6. For each of 50 food items, our programming chose initial random numbers between 1 and 64 for each axis on the 64 x 64 array. Thus it is possible that less than 50 cells originally contained food items. At each generation each food item randomly 'walked' 0 or 1 cell in each direction, again with the result that less than 50 cells might contain food items at any one generation. In general the number of cells containing food items on any one generation was approximately 49.

7. Because of the complication noted in note 1, this can be taken as only a rough probability: there is a small probability that there may be two food items 'superimposed' on a cell that is feeding, in which case the probability of a surrounding cell being fed on the next generation will be significantly greater than 1/9.

8. One can easily calculate that point at which a uniformly open mouth is of equal value to a uniformly closed mouth in such a model.
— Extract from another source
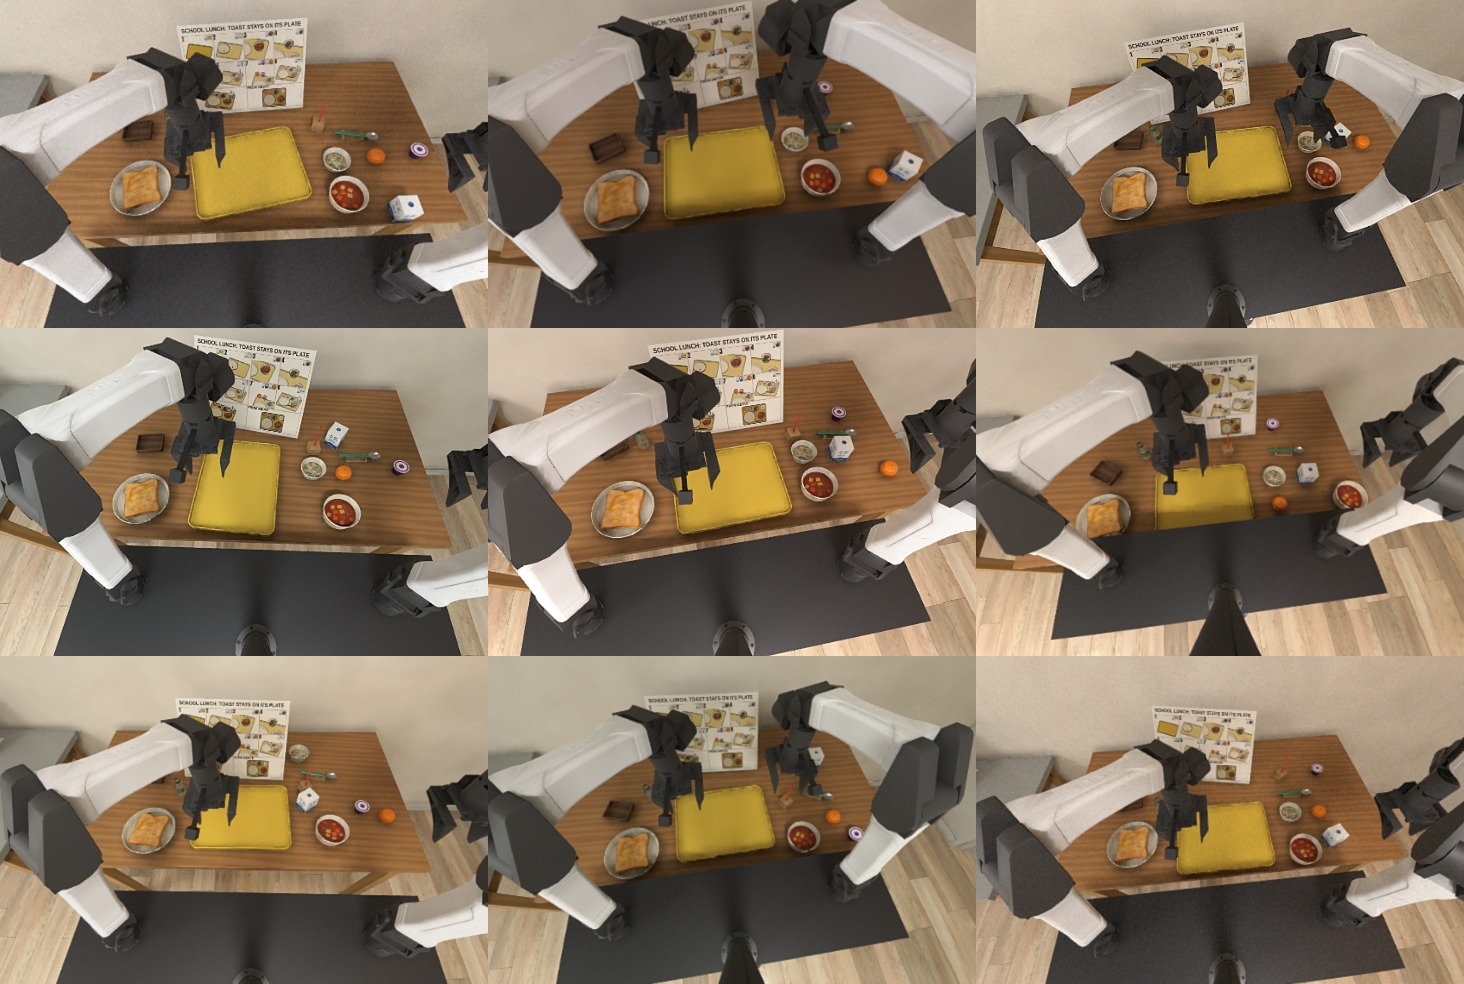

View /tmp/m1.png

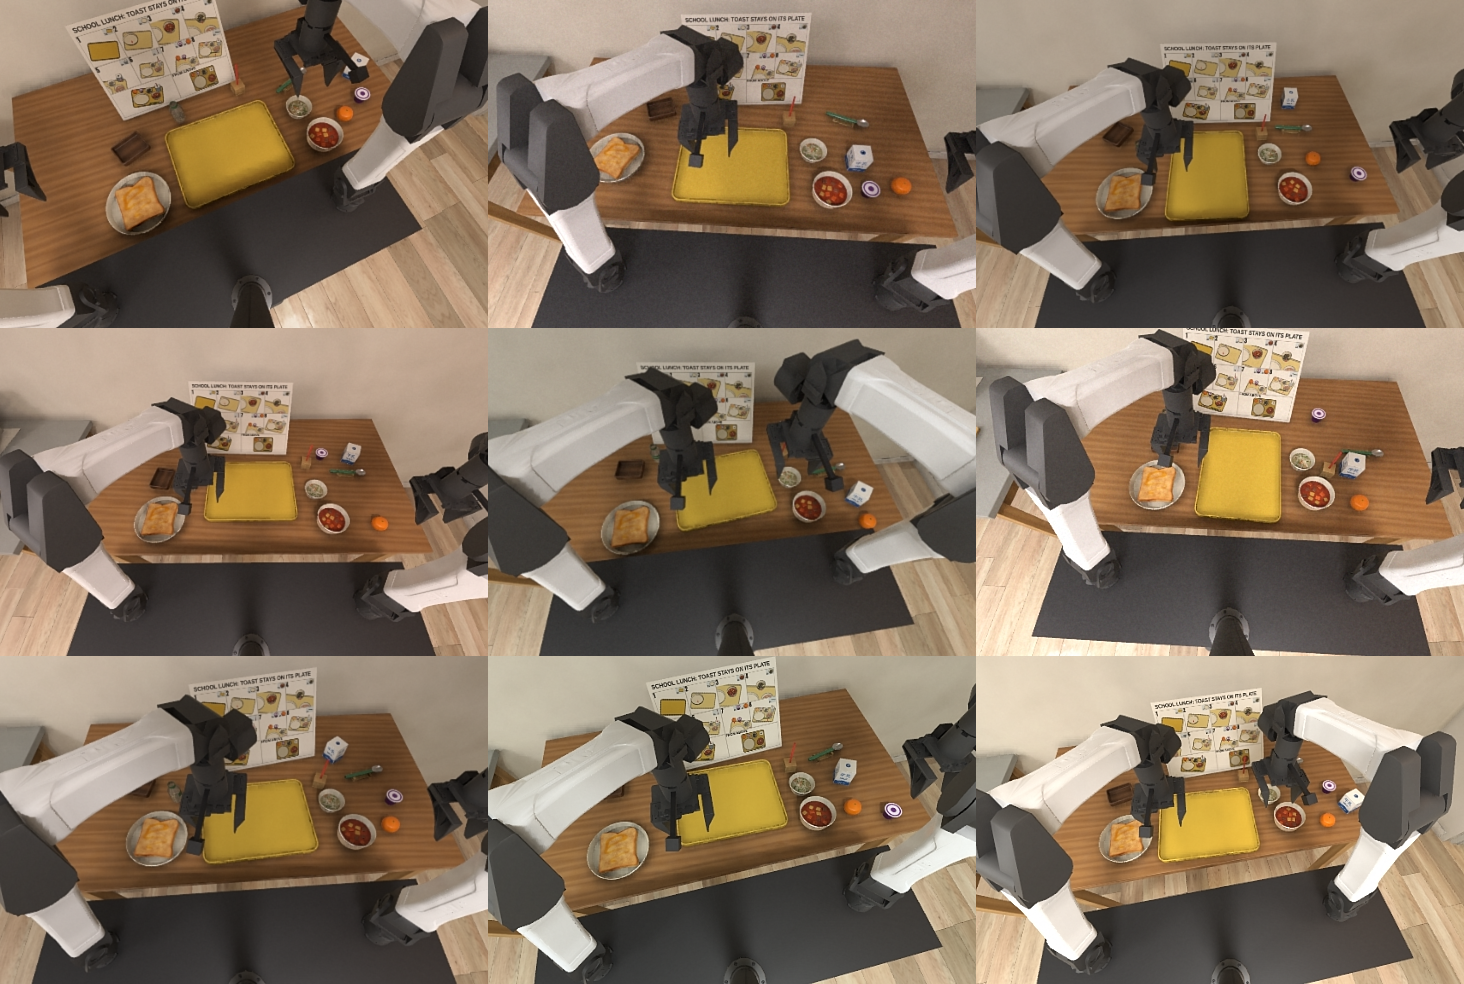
Where f is the number of food particles, n is the number of cells, g is our gain and l is our loss, the breakpoint will be:

fg + (n-f)l = 0

For fifty food items, a display of 64 x 64 cells, and a loss of 0.1, the breakpoint for our gain is approximately 8.09. At a gain greater than that, universally open mouths are advantaged over closed mouths. At a gain lower than that, universally closed mouths have the advantage.

The reason this is not the whole of the story, of course, is that we have a varied population of cells with more sophisticated repertoires than merely open and closed mouths. The results below indicate that communication significantly complicates the picture.